The rub remains in whether Sheeran used the same chords in the same way, like syncopation and rhythmic pattern. Bennett demonstrates that there are material differences between the two, but is concerned that those with untrained ears may be unable to tell.
“You've basically got here a couple of really common rock ballad pop ballad tropes being combined in a similar way,” he says. “And jurors may be unable to parse the difference between a commonplace element that appears in lots of songs, like a chord sequence or a half bar push, and a unique element that is protected by copyright, like a top line melody or a lyric. So I'm really concerned about this case, as there are a lot of people in the Berklee community here in Boston. All of us are watching this case with some trepidation.
More: “Blurred Lines” at center of plagiarism trial
The Sheeran case follows another Marvin Gaye copyright infringement suit from 2018, which resulted in Robin Thicke and producer Pharell Williams paying $5.3 million to the Gaye estate over similarities between Gaye’s “Got to Give it Up” and Williams’ and Thicke’s “Blurred Lines.” It’s the latest example of the increasingly murky boundaries and high stakes surrounding artist rights and compensation amidst industry upheaval wrought by streaming, AI, social media, and other paradigm shifts.
Earlier this year, sampladelic hip-hop pioneers De La Soul saw their landmark 1989 debut LP 3 Feet High and Rising at last added to streaming platforms a la Spotify and YouTube after years of painstaking negotiations over the digital rights to the hundreds of samples the group used to craft their influential, wildly imaginative compositions.
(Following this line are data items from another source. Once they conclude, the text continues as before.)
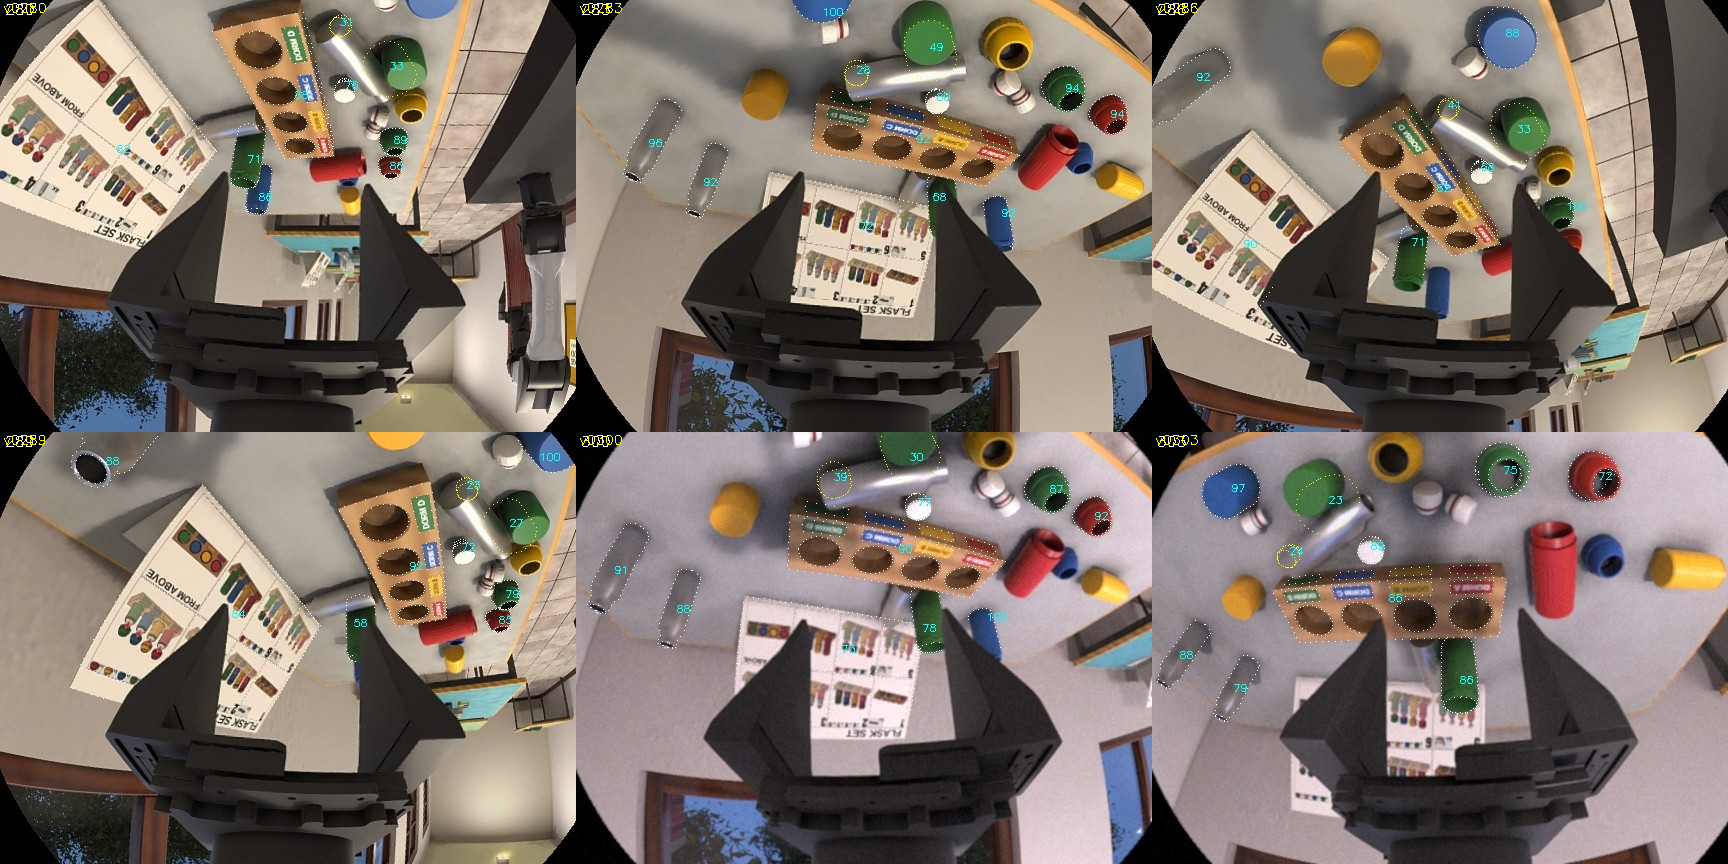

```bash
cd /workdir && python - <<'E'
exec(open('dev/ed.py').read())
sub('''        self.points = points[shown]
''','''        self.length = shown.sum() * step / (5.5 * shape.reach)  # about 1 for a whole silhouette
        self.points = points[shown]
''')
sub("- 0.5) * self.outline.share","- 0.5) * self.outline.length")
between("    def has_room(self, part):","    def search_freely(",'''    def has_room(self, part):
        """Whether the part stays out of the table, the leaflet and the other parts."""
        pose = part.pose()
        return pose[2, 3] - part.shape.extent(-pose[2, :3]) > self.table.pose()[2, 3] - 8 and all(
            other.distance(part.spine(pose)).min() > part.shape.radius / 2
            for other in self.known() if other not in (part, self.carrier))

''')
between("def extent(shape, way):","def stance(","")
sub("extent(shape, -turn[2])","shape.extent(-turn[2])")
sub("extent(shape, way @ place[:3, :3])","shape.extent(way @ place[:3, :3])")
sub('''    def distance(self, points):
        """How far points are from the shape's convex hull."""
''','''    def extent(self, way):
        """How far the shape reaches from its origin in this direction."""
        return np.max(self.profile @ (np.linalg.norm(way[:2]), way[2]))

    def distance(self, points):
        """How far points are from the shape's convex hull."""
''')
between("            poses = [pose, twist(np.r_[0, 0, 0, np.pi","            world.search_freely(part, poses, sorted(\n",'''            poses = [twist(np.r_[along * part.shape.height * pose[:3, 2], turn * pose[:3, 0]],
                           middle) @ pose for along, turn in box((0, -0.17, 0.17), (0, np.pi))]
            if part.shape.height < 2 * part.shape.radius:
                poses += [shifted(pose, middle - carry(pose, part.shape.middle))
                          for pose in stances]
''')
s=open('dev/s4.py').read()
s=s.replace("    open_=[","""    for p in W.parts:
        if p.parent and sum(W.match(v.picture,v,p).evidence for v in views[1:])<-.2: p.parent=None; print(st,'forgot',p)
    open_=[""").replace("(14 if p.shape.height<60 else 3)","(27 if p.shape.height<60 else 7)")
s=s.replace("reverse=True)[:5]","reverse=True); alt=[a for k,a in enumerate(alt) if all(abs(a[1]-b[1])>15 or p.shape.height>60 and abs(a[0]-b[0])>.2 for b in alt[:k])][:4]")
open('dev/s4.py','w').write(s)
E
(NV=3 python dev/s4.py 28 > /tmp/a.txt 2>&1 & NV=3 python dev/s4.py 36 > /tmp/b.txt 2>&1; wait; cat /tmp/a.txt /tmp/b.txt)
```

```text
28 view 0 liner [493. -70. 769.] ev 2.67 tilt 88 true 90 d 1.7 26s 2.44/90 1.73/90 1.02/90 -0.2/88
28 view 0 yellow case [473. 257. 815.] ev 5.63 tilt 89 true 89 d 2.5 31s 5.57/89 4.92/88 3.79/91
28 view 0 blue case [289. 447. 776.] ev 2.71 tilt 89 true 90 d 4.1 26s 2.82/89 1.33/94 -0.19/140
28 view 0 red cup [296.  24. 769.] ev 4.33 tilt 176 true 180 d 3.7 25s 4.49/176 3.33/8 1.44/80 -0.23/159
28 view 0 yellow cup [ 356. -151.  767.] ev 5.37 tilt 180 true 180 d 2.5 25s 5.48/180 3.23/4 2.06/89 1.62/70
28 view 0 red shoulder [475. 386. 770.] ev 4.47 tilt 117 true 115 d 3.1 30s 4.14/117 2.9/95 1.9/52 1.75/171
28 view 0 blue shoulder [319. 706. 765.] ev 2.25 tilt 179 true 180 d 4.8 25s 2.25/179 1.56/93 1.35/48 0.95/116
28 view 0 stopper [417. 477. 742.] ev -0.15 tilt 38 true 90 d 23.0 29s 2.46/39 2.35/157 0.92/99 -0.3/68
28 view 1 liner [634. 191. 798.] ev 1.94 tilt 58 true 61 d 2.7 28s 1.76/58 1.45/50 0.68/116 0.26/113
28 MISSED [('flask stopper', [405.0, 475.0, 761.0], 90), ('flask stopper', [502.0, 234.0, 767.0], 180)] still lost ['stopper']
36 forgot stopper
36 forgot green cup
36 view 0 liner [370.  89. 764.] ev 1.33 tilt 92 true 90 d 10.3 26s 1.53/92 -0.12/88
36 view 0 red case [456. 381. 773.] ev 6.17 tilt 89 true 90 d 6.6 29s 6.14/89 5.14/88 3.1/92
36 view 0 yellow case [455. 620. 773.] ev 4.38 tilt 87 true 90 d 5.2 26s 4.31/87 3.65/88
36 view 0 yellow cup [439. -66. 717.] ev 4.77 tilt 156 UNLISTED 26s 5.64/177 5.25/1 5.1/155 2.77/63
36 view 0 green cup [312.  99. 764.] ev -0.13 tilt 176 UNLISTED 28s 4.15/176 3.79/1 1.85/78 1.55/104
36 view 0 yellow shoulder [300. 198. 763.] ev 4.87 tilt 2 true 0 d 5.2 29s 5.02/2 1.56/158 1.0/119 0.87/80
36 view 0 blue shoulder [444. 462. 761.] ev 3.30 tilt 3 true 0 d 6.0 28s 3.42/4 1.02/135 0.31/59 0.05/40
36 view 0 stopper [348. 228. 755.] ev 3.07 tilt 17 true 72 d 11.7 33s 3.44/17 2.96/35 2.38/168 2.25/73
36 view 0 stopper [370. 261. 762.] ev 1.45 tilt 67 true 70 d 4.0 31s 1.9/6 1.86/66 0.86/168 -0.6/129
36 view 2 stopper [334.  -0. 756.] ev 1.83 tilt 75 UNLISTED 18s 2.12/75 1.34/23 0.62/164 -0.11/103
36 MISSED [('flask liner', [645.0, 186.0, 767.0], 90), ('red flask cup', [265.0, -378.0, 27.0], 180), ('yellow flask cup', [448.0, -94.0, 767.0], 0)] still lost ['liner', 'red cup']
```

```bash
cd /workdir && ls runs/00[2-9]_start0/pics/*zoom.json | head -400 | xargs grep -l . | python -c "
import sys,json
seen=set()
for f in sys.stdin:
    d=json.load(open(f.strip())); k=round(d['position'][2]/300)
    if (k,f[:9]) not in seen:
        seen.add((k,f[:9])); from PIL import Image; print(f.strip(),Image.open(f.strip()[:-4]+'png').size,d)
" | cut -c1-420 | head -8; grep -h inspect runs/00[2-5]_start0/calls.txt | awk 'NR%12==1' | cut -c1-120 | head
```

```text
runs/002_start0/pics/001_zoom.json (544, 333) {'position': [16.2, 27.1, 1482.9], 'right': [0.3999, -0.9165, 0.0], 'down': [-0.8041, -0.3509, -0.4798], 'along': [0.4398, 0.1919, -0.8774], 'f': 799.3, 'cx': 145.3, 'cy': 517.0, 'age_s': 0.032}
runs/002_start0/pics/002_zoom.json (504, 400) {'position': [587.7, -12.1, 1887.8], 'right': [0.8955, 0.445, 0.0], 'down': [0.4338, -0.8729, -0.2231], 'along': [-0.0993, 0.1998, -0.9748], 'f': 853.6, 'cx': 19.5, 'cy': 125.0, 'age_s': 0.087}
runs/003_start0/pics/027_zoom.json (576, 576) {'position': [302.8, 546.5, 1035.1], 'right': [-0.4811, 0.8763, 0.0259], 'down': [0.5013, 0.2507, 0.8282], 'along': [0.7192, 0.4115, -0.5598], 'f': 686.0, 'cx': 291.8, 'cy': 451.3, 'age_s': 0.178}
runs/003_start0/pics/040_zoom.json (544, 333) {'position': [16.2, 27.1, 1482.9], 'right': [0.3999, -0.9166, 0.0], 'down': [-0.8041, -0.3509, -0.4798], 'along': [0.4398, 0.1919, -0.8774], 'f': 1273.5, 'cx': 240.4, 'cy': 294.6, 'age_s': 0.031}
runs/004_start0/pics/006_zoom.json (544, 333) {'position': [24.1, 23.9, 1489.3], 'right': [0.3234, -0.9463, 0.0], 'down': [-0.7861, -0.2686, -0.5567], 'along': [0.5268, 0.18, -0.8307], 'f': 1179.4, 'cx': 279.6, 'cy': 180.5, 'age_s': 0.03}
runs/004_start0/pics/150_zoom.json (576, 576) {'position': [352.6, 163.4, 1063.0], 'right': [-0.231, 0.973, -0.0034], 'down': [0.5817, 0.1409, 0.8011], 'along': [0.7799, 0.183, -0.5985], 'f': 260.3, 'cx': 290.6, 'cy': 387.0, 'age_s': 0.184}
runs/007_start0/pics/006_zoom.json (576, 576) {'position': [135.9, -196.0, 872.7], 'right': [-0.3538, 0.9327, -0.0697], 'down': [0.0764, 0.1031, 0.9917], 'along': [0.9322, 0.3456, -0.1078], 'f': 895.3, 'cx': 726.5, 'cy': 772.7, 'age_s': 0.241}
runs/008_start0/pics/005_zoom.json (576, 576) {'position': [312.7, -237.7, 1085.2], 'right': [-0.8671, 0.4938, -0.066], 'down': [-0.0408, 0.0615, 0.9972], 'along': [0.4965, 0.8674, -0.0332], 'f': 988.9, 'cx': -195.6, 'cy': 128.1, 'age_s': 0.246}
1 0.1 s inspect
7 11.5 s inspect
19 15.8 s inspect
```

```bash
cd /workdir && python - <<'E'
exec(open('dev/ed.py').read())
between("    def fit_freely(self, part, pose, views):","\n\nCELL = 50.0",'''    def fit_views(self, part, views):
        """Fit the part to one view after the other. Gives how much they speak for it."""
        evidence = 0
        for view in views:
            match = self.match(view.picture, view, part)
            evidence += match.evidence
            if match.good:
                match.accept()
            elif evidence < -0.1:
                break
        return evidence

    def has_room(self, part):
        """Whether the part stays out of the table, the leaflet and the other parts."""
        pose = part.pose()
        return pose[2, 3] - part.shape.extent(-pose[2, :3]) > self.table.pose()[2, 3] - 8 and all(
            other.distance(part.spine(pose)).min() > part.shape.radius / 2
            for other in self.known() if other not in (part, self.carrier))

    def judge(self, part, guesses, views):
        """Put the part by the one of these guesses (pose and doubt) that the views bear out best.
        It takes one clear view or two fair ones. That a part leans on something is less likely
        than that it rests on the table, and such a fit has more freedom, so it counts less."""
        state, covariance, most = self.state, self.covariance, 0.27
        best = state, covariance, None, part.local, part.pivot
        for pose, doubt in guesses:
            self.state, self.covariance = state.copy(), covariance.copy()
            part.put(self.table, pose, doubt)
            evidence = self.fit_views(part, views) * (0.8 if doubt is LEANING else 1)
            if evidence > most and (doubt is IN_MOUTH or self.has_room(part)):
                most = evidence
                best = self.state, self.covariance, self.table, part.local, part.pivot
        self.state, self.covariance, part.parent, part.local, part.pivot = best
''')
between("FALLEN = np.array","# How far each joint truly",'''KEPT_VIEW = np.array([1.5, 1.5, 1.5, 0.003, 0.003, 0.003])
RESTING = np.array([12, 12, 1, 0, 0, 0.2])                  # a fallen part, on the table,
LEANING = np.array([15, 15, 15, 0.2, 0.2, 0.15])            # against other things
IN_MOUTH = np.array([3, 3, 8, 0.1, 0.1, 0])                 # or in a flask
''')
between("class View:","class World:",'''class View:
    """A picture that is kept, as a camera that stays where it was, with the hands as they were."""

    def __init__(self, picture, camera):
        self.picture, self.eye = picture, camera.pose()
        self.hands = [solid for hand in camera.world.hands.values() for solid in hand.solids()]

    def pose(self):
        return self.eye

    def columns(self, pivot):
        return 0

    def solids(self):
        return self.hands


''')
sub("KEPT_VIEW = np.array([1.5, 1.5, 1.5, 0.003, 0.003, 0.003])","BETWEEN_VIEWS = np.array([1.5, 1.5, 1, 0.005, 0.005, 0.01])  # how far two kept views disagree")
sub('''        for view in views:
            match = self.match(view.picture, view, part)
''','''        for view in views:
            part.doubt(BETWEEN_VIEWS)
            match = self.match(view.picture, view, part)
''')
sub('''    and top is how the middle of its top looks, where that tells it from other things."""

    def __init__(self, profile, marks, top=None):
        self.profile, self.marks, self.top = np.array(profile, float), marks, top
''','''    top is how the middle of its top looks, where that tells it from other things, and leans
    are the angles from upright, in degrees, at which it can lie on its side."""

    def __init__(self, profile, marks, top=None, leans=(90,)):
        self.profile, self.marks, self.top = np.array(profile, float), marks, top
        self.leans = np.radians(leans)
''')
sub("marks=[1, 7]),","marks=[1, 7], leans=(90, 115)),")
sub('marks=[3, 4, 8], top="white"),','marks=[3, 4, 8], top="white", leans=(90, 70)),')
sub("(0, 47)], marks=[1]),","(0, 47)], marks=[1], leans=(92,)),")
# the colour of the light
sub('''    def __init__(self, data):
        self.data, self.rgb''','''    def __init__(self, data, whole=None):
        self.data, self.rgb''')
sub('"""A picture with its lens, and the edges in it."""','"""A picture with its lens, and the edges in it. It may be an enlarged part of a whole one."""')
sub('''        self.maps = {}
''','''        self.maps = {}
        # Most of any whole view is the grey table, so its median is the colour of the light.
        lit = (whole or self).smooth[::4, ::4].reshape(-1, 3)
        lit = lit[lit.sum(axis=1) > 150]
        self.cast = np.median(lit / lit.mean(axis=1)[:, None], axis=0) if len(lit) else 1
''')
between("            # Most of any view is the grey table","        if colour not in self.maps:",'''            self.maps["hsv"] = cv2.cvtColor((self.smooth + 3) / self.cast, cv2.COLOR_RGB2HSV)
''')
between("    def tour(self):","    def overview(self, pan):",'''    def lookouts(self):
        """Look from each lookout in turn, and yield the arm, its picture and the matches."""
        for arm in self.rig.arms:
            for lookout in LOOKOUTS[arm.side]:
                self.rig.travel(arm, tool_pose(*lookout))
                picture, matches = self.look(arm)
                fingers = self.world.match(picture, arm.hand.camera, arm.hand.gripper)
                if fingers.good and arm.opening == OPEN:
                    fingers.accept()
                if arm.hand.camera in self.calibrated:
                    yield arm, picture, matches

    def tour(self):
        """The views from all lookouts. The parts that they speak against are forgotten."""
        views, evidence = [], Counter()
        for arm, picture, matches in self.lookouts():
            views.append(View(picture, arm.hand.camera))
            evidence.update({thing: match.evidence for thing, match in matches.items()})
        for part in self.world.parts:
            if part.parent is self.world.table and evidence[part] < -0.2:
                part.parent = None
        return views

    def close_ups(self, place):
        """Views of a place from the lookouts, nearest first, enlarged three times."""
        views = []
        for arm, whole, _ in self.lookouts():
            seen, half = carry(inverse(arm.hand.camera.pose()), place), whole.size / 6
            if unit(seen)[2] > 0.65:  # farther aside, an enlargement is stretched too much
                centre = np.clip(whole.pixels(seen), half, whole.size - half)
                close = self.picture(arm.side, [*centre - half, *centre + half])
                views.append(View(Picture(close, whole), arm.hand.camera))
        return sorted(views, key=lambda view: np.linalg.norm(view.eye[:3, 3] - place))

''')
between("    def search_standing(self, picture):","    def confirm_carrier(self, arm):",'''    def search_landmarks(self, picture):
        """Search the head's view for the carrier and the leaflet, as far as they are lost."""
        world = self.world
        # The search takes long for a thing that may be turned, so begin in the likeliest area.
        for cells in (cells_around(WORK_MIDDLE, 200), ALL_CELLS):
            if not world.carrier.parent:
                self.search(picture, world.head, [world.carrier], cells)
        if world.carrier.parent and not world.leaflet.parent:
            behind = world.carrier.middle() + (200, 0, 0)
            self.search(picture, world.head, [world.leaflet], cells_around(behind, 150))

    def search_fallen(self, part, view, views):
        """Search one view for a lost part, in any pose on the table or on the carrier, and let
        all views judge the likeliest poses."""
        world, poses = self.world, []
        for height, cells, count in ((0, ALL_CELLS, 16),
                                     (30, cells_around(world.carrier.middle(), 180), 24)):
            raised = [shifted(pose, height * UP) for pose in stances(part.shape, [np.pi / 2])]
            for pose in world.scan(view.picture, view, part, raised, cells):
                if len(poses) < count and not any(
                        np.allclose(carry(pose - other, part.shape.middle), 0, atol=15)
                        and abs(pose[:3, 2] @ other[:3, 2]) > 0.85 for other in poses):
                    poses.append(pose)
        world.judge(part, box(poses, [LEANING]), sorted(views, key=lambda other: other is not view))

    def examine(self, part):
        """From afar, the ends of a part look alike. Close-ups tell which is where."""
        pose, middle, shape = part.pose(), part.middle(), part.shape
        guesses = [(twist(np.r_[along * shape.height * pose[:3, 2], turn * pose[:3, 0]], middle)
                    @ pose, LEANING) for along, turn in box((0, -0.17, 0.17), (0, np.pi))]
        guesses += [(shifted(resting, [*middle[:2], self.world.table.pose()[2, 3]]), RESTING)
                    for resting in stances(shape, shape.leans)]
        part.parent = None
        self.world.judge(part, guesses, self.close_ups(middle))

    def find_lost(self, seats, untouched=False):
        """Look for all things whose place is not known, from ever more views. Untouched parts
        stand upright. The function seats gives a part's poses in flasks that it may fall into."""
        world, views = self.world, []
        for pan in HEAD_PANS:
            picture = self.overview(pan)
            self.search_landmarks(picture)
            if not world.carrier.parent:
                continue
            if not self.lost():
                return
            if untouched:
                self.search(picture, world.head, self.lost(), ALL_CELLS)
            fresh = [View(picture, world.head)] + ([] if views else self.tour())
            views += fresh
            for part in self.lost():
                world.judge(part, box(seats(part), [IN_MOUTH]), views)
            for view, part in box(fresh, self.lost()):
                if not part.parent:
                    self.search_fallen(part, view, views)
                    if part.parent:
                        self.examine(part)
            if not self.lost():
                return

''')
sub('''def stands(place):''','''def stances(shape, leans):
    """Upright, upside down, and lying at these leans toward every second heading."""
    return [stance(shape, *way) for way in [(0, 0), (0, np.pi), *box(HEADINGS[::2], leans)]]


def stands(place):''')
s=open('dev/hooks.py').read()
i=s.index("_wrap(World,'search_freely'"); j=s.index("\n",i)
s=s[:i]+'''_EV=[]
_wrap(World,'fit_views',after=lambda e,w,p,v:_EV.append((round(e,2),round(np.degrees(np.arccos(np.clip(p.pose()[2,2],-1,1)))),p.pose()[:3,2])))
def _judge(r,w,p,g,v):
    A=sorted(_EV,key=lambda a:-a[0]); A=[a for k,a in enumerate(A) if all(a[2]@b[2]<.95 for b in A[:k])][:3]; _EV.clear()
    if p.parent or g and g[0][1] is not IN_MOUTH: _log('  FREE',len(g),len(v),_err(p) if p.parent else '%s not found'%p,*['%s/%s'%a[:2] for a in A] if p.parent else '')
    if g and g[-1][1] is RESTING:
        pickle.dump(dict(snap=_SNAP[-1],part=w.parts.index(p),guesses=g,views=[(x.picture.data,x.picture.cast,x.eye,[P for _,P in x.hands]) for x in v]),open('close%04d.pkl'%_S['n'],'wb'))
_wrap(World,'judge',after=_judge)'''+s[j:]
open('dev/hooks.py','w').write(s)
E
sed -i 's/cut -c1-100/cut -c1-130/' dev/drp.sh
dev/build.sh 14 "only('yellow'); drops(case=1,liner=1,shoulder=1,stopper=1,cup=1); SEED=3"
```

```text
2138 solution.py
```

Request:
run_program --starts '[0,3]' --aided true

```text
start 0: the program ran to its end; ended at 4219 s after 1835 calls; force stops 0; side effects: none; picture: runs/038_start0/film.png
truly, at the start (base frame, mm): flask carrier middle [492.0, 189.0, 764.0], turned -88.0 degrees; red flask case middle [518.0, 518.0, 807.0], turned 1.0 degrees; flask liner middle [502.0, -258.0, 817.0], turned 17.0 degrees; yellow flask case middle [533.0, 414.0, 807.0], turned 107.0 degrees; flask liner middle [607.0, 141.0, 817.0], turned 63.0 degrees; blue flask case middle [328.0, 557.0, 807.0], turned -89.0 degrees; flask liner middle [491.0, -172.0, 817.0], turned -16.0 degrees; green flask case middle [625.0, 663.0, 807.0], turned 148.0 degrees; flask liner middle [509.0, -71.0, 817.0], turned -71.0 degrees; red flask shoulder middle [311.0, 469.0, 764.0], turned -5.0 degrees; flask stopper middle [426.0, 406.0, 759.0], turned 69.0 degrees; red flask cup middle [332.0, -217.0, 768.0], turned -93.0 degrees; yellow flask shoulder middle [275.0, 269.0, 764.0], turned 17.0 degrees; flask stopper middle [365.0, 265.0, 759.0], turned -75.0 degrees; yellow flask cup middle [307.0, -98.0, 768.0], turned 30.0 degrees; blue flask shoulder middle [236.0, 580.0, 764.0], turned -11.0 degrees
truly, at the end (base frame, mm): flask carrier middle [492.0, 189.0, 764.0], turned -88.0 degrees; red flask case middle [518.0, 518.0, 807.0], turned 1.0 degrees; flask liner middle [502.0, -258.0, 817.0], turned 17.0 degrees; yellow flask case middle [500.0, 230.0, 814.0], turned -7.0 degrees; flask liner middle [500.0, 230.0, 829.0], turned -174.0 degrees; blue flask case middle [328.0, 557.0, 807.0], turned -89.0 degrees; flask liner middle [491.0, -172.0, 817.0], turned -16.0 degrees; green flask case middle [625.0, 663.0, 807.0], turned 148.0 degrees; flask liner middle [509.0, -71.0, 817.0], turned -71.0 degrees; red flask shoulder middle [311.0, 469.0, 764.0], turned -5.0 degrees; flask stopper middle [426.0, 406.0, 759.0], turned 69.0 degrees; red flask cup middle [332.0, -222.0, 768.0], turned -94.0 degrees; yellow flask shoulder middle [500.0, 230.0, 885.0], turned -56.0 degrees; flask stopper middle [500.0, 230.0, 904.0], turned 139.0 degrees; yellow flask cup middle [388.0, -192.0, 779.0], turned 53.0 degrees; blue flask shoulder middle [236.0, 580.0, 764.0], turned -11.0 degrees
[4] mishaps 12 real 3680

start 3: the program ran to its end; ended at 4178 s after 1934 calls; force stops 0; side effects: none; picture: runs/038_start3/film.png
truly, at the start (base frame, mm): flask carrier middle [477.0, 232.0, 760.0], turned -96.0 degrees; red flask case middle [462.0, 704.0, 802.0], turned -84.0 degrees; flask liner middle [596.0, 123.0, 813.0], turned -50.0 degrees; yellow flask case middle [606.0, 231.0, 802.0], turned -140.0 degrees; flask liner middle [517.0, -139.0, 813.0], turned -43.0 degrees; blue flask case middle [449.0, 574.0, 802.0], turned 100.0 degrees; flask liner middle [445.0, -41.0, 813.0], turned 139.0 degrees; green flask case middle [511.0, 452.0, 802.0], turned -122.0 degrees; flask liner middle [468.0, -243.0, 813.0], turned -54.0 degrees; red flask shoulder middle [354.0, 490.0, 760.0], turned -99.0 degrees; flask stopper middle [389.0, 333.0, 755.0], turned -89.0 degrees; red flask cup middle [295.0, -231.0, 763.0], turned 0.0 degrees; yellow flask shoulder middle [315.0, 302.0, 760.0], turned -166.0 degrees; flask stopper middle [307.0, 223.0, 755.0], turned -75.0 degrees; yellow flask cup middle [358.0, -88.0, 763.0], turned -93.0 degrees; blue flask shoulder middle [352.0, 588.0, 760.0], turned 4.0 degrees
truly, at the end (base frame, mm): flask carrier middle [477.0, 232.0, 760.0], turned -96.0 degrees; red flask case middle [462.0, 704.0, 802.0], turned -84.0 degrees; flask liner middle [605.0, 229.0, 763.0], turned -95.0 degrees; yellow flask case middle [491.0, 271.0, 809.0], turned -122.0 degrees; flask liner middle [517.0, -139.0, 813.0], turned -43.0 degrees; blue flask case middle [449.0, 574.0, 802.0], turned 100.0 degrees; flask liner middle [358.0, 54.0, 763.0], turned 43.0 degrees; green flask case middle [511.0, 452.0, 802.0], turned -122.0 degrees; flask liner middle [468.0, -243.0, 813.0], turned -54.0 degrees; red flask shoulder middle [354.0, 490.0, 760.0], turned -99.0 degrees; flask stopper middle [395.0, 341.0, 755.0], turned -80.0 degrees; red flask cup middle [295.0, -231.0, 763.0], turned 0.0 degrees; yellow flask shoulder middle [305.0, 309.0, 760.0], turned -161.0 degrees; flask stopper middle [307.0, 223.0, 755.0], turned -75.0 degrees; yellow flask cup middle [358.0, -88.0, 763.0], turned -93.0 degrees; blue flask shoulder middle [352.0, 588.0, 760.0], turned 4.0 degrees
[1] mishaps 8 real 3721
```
The long-delayed release highlights the ongoing fight endured by hip-hop since its inception half a century ago; even as it has arguably become the dominant genre of popular music, its core tenant — sampling — remains legally dubious at best.
Meanwhile, the advent of AI-generated tracks, such as the viral song “Heart on my Sleeve” emulating Drake and the Weeknd, has stoked further copyright controversy and raises existential questions over artist rights and creative control. Pop-electronic artist Grimes spoke out on the issue this week, criticizing music copyright law as an impediment to creativity and launching the AI-powered software Elf.Tech that generates her voice for creative use in exchange for a royalty split.
Questions of ownership and creativity have also extended into the live music space, with a filmmaker facing legal threats from Coachella’s parent company for editing together a concert film of Frank Ocean’s fraught 2023 festival performance using more than 100 videos shot by concertgoers shared on social media. However Sheeran’s case shakes out, the broader climate points to an industry on the precipice of a seismic shift in the collective understanding of artistry.